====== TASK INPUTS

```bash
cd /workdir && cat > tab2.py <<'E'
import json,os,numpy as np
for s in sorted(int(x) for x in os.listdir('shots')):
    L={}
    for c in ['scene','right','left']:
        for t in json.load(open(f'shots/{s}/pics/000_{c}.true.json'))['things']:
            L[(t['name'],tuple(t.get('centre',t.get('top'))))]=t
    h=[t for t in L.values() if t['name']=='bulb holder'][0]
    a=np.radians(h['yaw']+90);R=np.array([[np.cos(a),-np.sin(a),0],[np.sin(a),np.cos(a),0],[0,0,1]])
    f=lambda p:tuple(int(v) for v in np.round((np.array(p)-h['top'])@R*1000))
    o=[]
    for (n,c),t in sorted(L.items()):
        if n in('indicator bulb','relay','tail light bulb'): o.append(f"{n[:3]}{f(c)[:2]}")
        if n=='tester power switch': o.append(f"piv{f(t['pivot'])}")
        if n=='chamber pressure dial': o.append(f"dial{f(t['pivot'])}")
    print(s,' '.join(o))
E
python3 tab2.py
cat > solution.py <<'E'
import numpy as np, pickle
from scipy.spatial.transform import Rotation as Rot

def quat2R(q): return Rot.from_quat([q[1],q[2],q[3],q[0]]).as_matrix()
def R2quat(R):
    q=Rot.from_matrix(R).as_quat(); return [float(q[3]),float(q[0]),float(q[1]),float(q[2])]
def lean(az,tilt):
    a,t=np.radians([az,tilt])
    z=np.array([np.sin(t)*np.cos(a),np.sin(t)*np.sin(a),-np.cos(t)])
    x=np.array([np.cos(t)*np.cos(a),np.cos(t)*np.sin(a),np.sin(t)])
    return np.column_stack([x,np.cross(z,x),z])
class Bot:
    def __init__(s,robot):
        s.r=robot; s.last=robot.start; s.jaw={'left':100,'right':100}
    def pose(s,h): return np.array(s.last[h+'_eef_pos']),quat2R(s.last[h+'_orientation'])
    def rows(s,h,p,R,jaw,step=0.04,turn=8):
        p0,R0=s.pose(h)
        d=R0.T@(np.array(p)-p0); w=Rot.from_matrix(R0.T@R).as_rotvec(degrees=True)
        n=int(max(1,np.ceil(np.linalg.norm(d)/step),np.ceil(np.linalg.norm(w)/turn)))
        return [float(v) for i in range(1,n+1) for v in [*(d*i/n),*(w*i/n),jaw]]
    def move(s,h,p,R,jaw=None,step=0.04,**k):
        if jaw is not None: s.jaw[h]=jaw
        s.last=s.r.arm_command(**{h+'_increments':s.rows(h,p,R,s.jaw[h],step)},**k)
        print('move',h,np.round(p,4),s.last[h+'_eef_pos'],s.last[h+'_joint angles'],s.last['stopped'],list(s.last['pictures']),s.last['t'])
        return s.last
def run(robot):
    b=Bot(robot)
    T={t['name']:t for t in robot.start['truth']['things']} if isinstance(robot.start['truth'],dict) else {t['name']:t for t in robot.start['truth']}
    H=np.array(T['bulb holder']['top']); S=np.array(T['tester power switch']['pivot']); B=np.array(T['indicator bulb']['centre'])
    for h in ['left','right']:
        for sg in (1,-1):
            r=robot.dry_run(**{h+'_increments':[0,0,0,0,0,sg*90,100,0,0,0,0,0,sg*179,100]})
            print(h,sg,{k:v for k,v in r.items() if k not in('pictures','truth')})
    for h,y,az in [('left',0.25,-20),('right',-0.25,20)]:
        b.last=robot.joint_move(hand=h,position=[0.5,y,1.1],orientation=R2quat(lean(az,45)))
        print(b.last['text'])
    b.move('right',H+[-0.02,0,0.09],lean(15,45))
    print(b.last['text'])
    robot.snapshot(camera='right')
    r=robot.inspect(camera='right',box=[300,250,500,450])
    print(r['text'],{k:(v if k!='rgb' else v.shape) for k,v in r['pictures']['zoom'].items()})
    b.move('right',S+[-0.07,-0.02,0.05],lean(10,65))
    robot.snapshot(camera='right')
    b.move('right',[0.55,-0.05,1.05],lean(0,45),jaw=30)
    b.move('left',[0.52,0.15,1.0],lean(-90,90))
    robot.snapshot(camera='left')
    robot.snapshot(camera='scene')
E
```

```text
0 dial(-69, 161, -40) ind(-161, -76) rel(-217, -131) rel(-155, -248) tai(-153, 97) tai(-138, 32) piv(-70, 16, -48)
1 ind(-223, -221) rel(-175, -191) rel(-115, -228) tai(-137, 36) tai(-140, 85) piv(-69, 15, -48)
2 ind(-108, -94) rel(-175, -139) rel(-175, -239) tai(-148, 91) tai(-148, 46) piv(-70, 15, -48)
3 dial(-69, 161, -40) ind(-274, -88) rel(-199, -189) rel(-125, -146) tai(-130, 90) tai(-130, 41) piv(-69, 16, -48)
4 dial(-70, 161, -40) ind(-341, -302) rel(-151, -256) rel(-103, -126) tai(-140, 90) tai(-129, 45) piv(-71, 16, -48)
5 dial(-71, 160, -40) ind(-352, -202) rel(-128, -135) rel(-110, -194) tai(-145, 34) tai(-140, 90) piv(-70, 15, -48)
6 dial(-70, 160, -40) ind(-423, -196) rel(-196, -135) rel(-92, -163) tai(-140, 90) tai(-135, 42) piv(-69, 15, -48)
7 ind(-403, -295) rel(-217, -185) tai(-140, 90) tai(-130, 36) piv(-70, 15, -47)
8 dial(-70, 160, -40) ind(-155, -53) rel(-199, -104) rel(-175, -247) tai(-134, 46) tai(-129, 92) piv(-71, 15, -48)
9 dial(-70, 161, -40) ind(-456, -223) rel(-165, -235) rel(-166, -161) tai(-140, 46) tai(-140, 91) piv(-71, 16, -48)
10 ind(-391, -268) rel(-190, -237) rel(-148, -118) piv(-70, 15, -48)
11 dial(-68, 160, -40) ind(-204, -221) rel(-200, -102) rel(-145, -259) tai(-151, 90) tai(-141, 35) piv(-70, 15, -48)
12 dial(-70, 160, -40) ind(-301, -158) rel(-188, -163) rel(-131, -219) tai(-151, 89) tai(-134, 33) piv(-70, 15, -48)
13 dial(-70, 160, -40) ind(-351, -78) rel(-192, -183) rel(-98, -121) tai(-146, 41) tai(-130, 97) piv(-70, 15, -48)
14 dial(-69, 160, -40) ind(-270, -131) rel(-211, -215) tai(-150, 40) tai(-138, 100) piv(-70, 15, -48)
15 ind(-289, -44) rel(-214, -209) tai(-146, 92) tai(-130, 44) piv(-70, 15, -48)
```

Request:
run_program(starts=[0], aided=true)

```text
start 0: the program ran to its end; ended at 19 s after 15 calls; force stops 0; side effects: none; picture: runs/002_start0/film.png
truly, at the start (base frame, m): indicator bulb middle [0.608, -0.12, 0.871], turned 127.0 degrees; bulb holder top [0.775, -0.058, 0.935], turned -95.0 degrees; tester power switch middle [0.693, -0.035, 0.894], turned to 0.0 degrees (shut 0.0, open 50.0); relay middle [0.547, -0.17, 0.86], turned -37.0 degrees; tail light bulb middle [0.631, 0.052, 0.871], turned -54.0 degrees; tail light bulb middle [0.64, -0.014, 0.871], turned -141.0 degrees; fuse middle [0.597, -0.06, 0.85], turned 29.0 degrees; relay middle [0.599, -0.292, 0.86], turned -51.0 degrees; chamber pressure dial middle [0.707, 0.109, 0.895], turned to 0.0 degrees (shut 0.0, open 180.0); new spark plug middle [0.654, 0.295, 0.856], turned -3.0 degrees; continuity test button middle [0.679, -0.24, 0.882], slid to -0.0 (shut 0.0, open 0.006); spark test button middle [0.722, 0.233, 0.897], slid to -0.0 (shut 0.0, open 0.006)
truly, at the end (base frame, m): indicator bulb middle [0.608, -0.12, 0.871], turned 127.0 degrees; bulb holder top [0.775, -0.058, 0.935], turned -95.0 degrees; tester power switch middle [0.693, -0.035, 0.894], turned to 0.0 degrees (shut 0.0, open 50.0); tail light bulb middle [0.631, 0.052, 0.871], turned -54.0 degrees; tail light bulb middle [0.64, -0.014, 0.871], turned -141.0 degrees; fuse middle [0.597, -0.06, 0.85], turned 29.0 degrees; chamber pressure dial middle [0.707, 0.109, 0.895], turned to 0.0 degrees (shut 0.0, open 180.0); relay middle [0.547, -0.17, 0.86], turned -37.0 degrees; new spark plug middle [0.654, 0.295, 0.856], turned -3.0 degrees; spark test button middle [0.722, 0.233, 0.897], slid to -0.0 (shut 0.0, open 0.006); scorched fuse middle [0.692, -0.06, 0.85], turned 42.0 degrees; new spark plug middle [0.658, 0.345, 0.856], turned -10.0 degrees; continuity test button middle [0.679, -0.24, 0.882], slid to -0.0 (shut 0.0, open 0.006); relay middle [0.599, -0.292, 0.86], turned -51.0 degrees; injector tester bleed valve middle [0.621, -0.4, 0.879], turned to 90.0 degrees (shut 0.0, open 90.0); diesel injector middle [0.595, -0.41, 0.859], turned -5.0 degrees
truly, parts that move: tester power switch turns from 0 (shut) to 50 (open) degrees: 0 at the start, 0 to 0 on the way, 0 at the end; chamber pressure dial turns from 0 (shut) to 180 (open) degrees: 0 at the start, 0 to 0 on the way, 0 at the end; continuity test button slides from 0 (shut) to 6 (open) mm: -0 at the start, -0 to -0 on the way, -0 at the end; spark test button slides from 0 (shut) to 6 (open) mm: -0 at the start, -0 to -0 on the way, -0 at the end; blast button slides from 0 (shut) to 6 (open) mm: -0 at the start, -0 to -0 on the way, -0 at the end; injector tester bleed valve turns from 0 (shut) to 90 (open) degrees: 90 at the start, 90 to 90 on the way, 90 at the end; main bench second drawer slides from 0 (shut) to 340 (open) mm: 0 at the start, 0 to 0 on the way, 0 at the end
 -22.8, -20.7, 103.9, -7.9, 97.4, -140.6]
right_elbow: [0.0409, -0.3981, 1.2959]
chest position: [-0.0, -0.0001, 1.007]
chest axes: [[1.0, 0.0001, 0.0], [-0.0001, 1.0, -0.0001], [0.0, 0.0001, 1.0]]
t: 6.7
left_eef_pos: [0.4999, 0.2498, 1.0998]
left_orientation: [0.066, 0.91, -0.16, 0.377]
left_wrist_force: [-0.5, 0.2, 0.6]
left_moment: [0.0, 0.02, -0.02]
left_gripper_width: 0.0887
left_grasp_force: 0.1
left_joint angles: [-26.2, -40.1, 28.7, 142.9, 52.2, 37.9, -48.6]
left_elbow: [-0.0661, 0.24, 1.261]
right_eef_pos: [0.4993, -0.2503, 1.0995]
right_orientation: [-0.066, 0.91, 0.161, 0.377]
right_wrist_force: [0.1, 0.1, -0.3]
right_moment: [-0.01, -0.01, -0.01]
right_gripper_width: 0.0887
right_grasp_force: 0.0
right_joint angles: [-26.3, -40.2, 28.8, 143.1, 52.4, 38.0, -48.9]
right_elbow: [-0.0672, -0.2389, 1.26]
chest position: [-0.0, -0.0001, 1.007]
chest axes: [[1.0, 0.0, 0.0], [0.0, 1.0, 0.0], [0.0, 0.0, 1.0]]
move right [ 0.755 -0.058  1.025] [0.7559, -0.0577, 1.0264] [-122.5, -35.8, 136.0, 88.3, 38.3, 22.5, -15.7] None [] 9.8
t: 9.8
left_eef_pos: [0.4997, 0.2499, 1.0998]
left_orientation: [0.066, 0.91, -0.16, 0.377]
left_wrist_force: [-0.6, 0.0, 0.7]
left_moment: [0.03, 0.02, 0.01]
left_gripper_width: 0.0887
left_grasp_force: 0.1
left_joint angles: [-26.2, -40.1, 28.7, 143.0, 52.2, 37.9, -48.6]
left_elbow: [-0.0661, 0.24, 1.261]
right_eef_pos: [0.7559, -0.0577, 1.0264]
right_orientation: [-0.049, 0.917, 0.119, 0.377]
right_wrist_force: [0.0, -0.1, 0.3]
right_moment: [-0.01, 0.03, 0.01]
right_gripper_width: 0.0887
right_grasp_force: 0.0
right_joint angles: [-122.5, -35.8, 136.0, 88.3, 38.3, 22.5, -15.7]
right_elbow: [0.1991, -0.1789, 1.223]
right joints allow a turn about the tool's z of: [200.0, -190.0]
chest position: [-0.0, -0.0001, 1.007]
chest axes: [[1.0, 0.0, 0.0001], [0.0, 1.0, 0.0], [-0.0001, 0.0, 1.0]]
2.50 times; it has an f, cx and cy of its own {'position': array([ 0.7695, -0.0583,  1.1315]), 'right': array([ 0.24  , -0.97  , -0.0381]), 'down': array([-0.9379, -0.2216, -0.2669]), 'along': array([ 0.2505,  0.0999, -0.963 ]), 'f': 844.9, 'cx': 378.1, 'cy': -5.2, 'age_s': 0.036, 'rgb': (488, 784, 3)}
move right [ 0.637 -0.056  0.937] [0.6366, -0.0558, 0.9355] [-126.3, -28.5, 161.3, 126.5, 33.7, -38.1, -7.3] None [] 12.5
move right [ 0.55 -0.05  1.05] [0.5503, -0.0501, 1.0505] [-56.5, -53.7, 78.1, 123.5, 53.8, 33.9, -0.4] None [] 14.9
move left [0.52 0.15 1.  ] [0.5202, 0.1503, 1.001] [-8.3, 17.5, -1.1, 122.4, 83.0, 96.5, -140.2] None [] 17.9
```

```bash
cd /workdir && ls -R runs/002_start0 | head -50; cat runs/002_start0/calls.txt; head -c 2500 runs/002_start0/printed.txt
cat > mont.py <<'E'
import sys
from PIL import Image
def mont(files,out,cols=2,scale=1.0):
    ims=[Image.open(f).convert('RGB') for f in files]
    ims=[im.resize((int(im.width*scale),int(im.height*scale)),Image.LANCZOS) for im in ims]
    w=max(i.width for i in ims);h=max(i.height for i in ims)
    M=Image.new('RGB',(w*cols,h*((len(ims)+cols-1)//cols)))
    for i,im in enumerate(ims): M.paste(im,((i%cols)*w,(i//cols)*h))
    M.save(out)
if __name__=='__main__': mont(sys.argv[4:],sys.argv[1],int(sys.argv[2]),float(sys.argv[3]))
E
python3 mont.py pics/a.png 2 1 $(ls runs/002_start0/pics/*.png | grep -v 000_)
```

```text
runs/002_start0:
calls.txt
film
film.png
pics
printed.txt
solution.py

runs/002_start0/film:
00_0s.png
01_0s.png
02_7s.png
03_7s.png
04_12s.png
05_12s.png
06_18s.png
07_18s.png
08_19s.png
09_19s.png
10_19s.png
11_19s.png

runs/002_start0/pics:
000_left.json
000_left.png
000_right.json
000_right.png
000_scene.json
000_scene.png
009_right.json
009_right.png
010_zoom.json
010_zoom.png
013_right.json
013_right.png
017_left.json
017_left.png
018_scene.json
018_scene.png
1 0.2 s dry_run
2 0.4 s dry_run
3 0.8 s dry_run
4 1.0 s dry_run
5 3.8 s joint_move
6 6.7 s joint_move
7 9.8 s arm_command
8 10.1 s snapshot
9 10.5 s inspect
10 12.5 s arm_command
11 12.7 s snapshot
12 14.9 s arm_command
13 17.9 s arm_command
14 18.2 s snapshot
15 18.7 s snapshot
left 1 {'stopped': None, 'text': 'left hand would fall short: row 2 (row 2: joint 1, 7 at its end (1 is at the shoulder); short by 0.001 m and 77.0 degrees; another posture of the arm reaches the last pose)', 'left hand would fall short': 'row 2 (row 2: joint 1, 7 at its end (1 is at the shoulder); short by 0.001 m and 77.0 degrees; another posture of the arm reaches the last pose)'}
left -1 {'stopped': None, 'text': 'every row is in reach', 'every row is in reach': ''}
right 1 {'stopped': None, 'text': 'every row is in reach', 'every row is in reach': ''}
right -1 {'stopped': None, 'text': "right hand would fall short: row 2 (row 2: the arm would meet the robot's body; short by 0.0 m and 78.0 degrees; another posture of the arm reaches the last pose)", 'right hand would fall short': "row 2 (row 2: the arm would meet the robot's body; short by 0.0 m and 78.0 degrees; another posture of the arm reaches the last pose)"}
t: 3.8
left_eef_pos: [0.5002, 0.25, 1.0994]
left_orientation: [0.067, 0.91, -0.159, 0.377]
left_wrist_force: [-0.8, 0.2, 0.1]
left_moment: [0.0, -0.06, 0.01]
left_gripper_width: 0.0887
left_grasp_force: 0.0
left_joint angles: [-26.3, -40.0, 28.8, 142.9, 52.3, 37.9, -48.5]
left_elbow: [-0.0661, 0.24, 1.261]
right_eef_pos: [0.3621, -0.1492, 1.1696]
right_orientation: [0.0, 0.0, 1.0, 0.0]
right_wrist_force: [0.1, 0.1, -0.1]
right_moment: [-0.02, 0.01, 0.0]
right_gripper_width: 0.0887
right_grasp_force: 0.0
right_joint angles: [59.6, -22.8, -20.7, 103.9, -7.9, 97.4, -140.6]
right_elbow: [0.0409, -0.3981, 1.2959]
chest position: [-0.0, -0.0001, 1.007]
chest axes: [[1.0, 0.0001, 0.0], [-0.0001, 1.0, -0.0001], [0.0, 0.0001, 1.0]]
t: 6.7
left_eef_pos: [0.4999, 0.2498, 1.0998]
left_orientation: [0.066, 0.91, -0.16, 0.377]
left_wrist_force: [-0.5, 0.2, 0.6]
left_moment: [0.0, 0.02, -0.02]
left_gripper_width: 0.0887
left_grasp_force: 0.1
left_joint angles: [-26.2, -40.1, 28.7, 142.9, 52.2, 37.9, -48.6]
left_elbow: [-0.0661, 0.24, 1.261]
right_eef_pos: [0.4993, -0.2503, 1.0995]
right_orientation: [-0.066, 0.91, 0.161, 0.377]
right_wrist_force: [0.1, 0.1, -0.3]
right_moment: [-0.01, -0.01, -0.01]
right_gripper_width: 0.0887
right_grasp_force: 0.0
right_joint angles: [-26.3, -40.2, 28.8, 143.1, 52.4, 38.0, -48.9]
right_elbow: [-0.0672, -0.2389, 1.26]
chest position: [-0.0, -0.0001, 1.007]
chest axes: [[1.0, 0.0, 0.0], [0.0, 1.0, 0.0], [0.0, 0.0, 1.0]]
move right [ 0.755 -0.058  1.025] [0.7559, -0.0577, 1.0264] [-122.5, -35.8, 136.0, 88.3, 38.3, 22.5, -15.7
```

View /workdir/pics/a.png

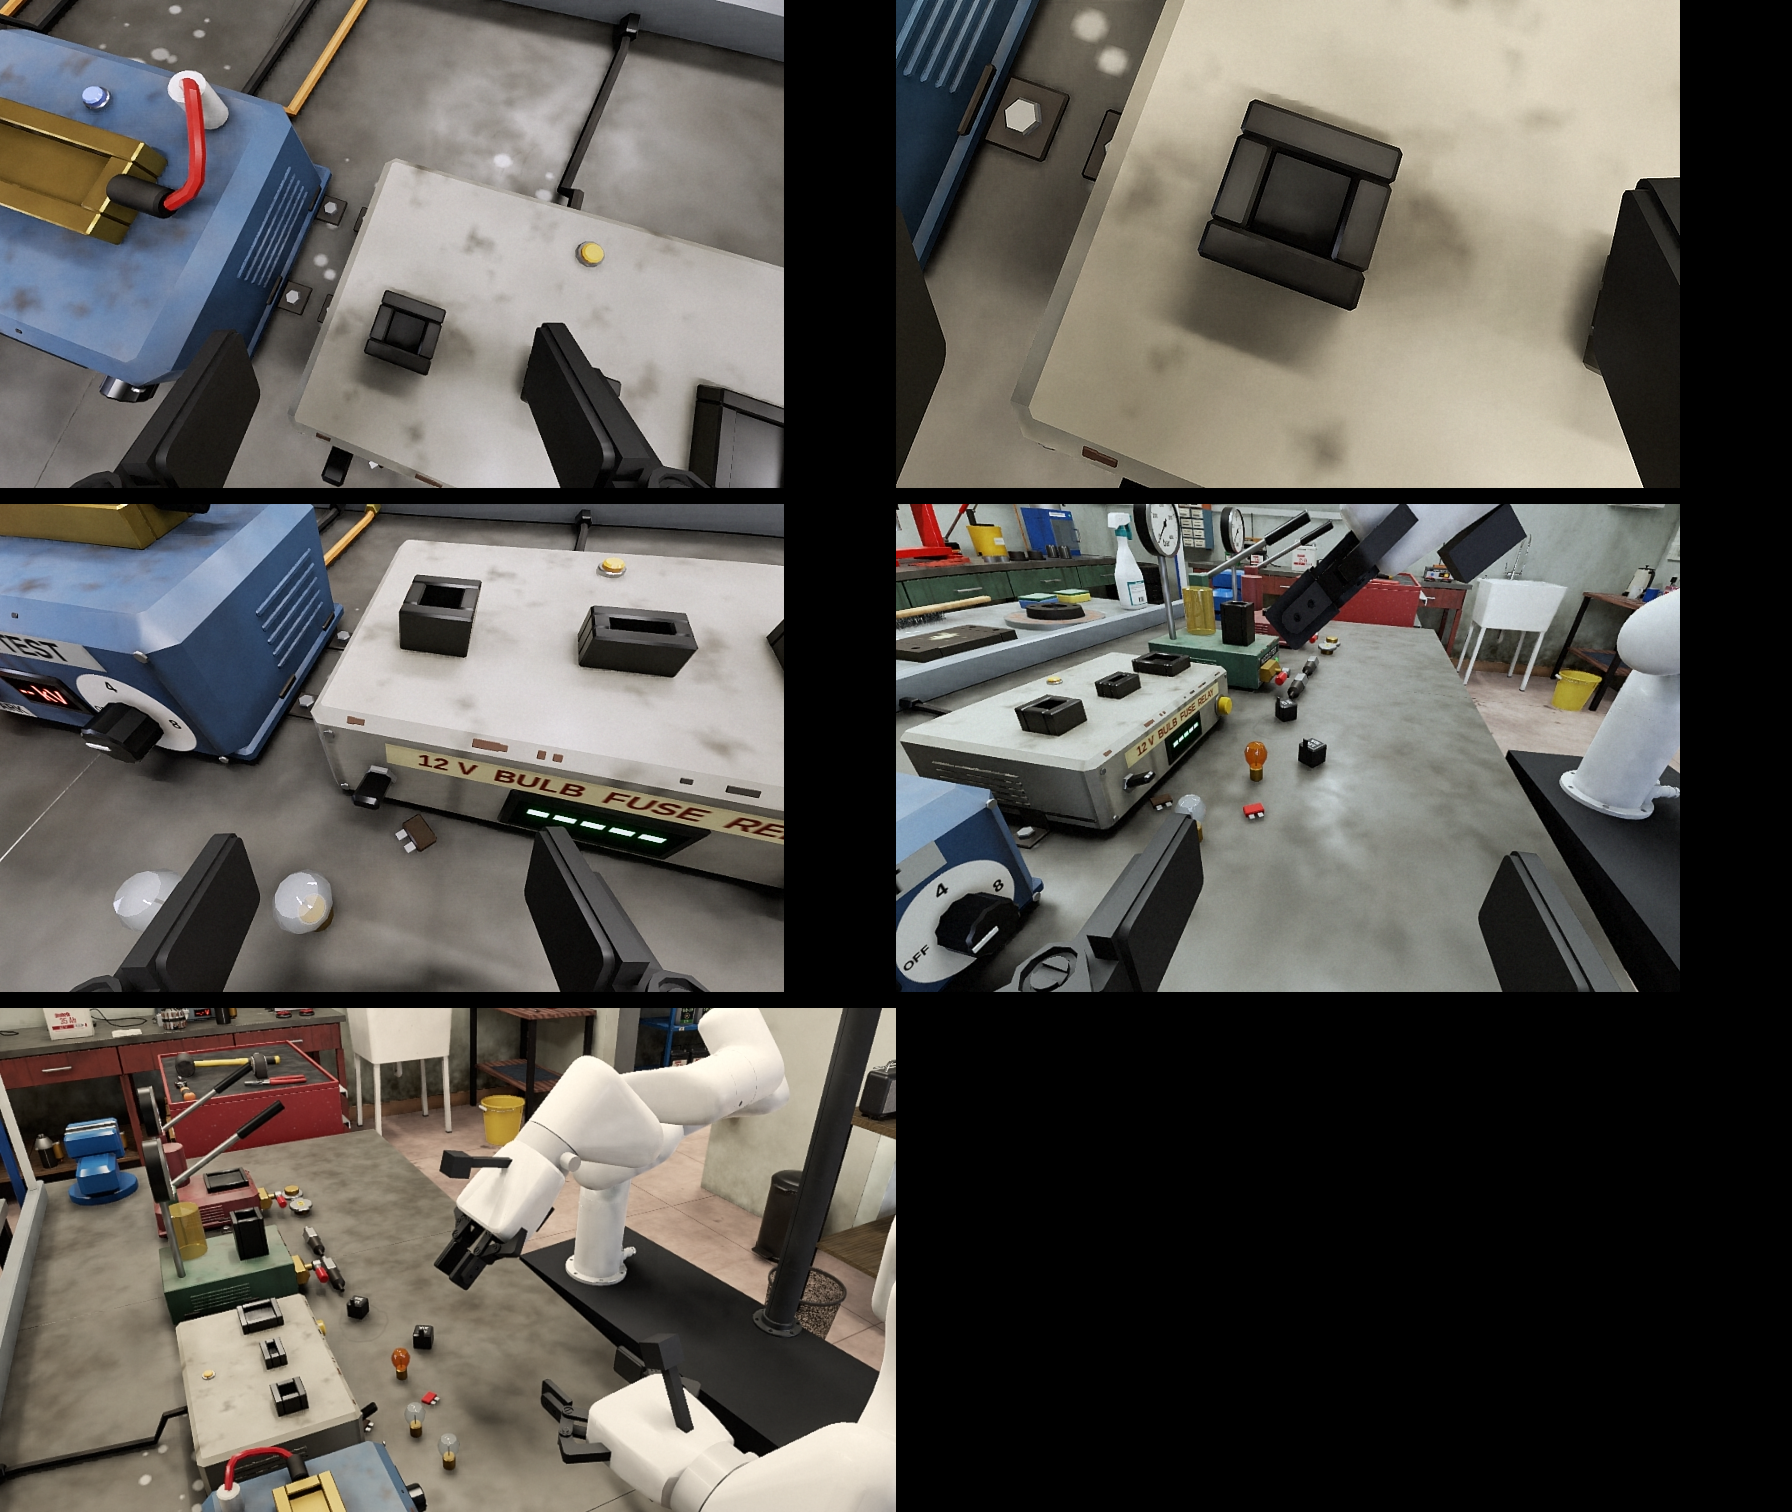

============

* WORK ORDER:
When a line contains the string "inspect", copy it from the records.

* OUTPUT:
    r=robot.inspect(camera='right',box=[300,250,500,450])
9 10.5 s inspect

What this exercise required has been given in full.